Der Berufsverband der Kinder- und Jugendärzte sieht sich durch die aktuellen Umfrageergebnisse bestätigt. „Häufiger Streit in den Familien macht uns Pädiater hellhörig. Wir sind stark auf das Kindeswohl fokussiert und erleben in unseren Praxen täglich, wie sehr gerade jüngere Kinder unter innerfamiliären Streitigkeiten leiden“, sagt Präsident Dr. Thomas Fischbach. „Die Studie der DAK-Gesundheit ist in der aktuellen politischen Diskussion sehr hilfreich. Man kann nicht einfach folgenlos die Schule ins Wohnzimmer holen!“ Es sei ein wichtiges Ergebnis, dass die große Mehrheit der Eltern eine schrittweise Wiedereröffnung der Schulen befürworte.

In allen drei befragten Altersgruppen der Kinder gibt es einen Anteil von Jungen und Mädchen, denen das Homeschooling anscheinend nichts ausmacht. Bei den 16- bis 17-Jährigen ist dieser Anteil am größten: 37 Prozent der ältesten Kinder geben in der Befragung an, dass sie sich während der Schulschließungen besser fühlen als zu normalen Schulzeiten. Aber auch unter den Ältesten berichten 28 Prozent von einem schlechteren Wohlbefinden. Ein Viertel der 16- bis 17-Jährigen fühlt sich während der Schulschließungen erschöpft und müde.

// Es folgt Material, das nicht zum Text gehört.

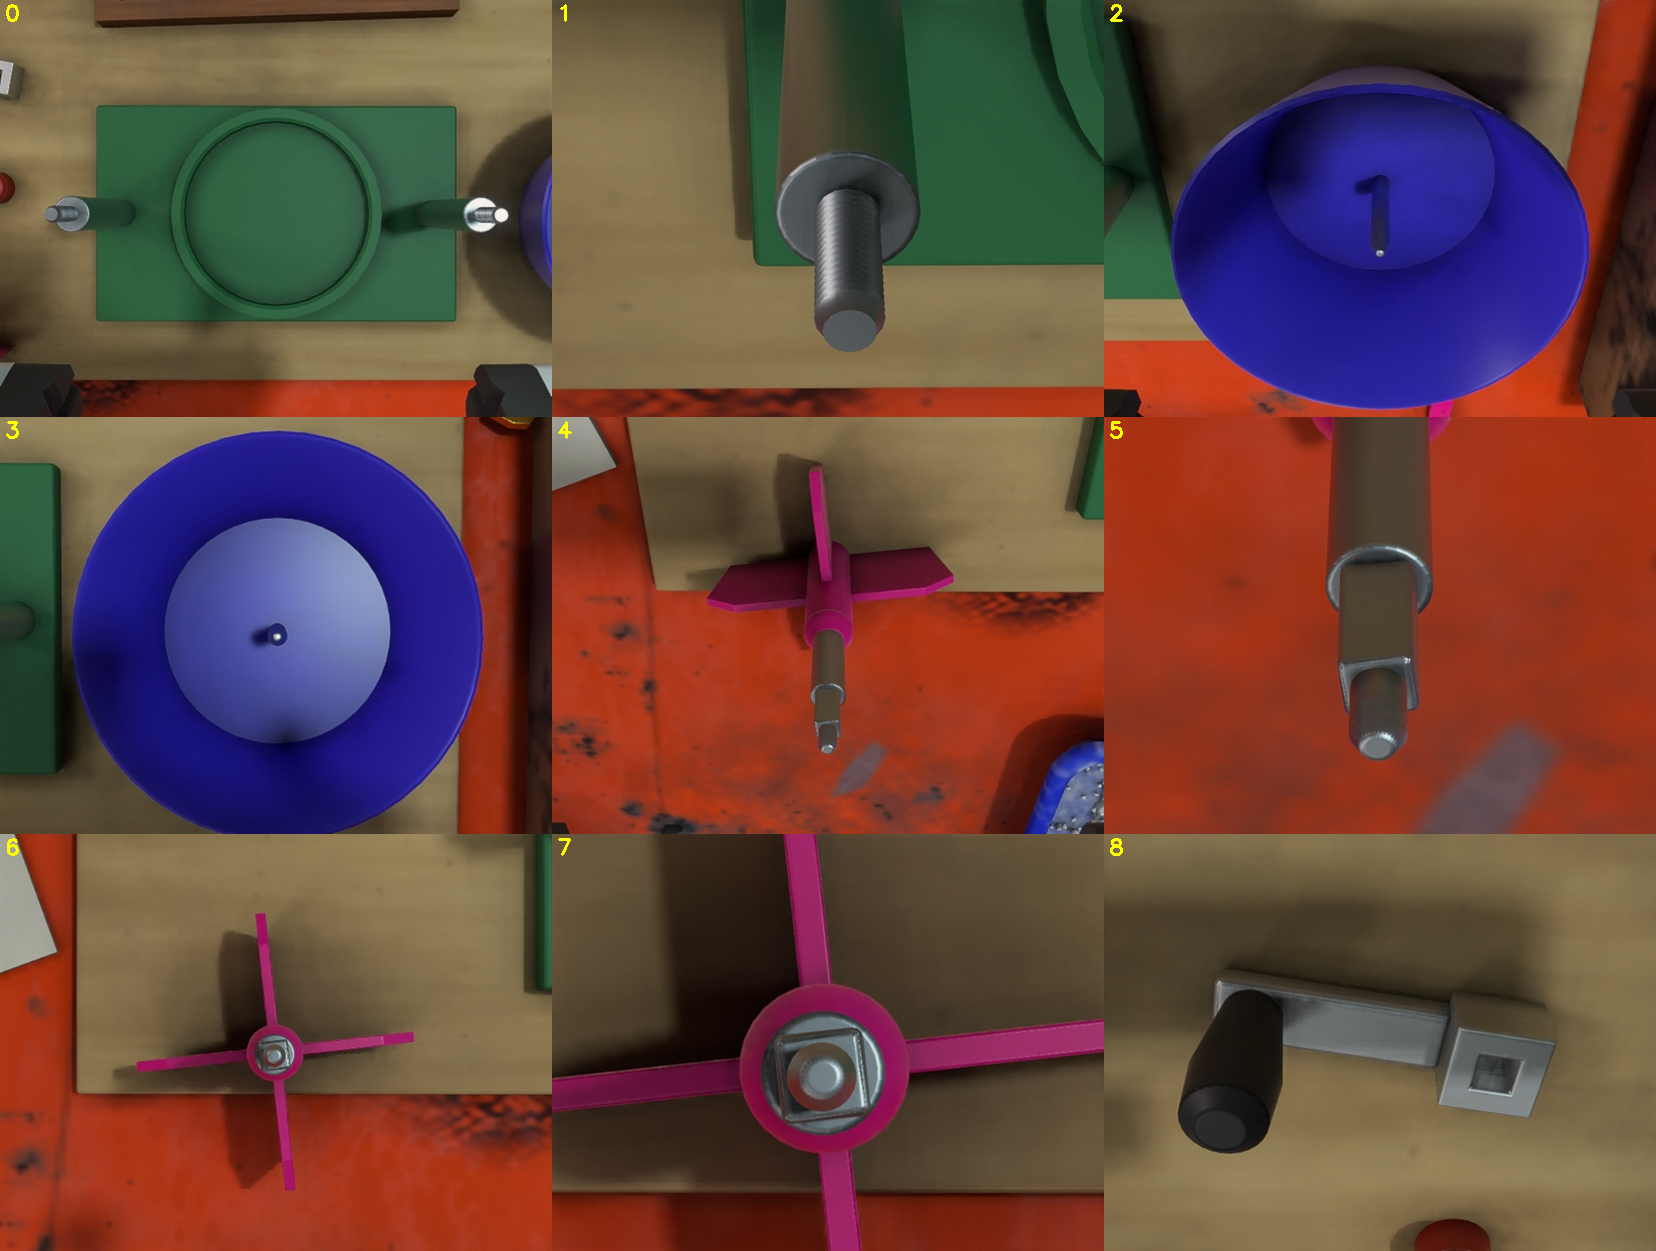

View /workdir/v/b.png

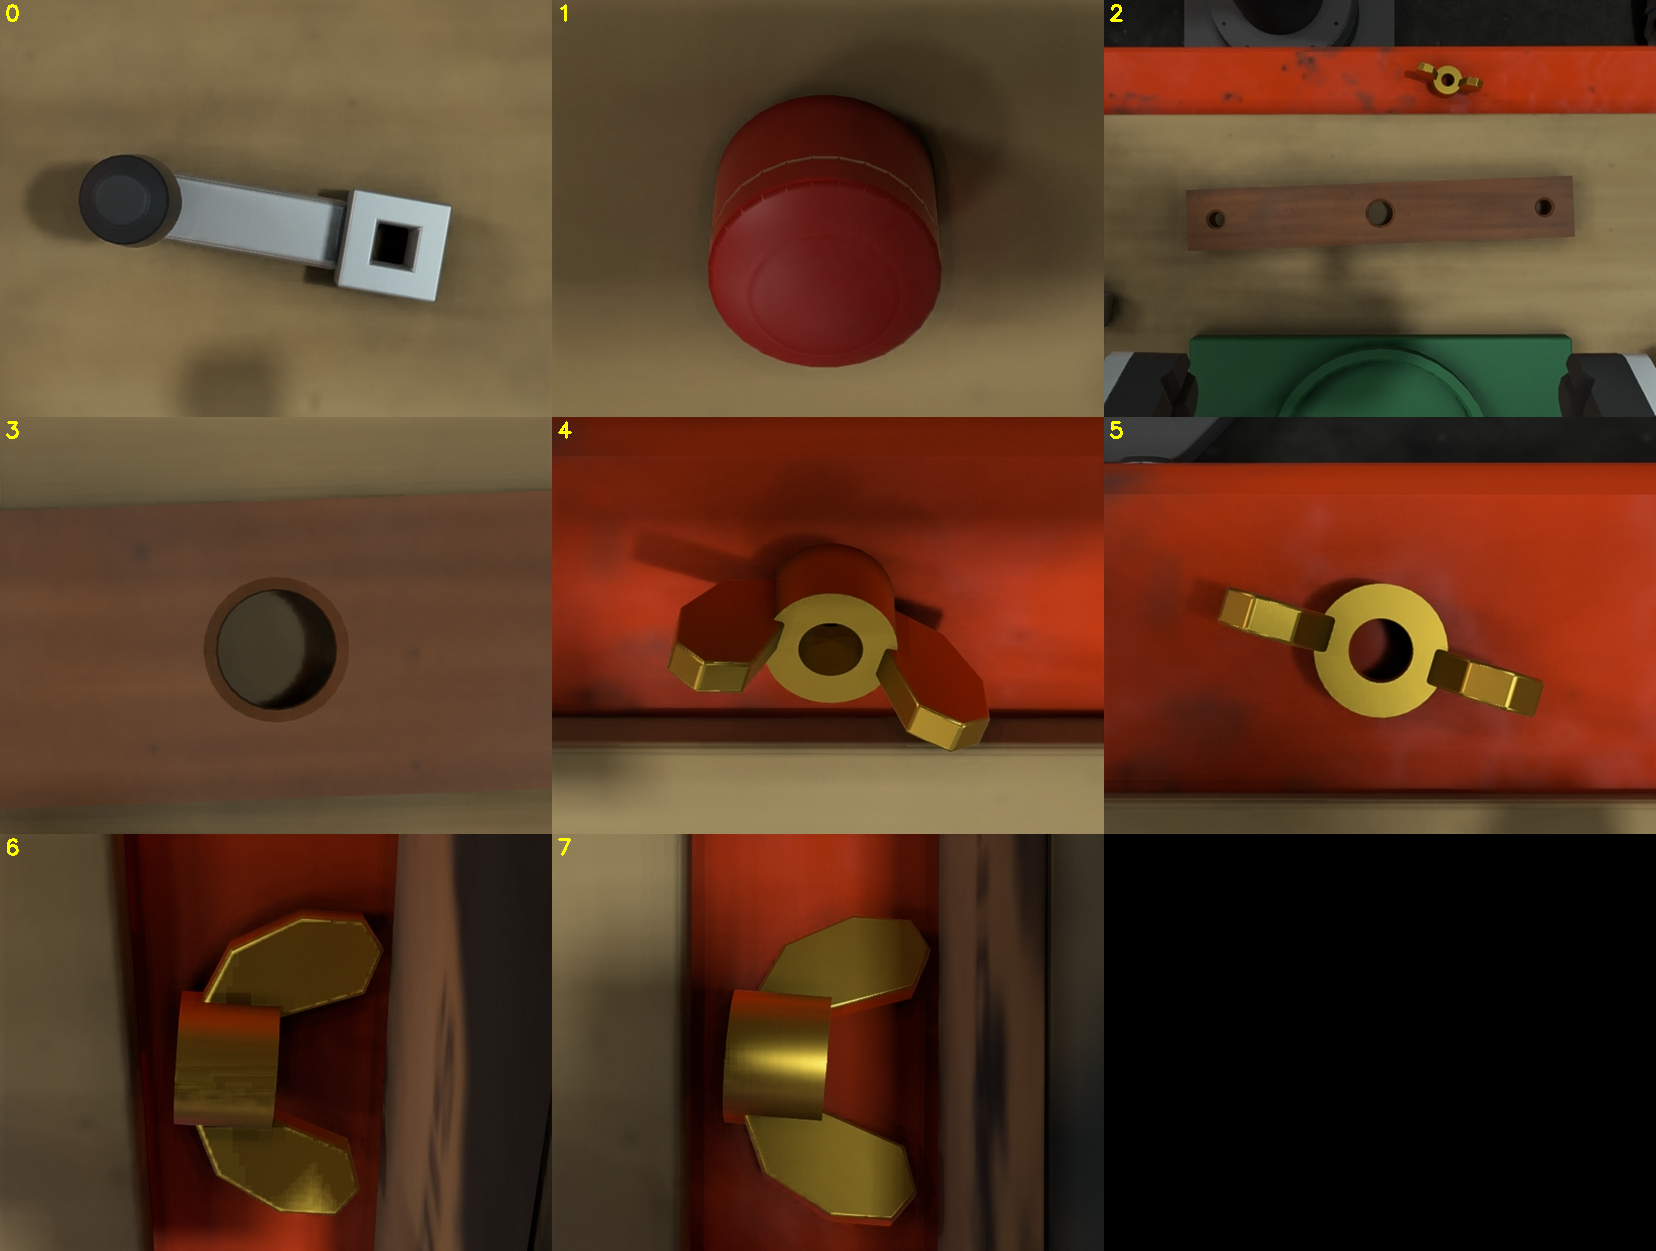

Über alle Altersgruppen hinweg meldet jedes dritte Kind psychosomatische Beschwerden: 22 Prozent Schlafprobleme mindestens mehrere Male pro Woche und 11 Prozent Bauch-, Rücken- oder Kopfschmerzen.

„Die Studienergebnisse überraschen uns, da die corona-bedingten Schulschließungen den Kindern und Jugendlichen einen eher entschleunigten Alltag beschert haben. Sport-, Musik- und andere Veranstaltungen mit festen Terminen fanden nicht statt“, sagt Professor Dr. Reiner Hanewinkel vom Institut für Therapie- und Gesundheitsforschung in Kiel. Das IFT-Nord untersucht mit dem DAK-Präventionsradar seit vier Jahren in jährlichem Abstand die Kinder- und Jugendgesundheit in deutschen Klassenzimmern. „Durch den Lockdown müssten Stressquellen, die die Schüler sonst haben, minimiert sein. Es ist erstaunlich, dass trotzdem relativ viele Kinder von körperlichen Beschwerden berichten.”

Beim Lernen zu Hause zeigt sich in der Studie kein eindeutiges Meinungsbild. Die eine Hälfte der befragten Jungen und Mädchen ist durchaus einverstanden damit, zu Hause selbst zu lernen, die andere eher nicht. Vier von zehn Kindern kritisieren die Lernmaterialien. Bei der Begleitung des Homeschooling bekommen die Eltern von den Schülerinnen und Schülern deutlich bessere Noten als die Lehrkräfte. Mit der Unterstützung durch Mütter und Väter sind mehr Kinder hochzufrieden als mit der durch Lehrerinnen und Lehrer. Bei den Eltern ist das Meinungsbild zum Lernen zu Hause ähnlich gespalten: Etwas über die Hälfte ist beispielsweise sehr oder eher zufrieden, wie die Lehrkräfte ihr Kind unterstützten, während 43 Prozent sich deutlich mehr Unterstützung im Homeschooling gewünscht hätten.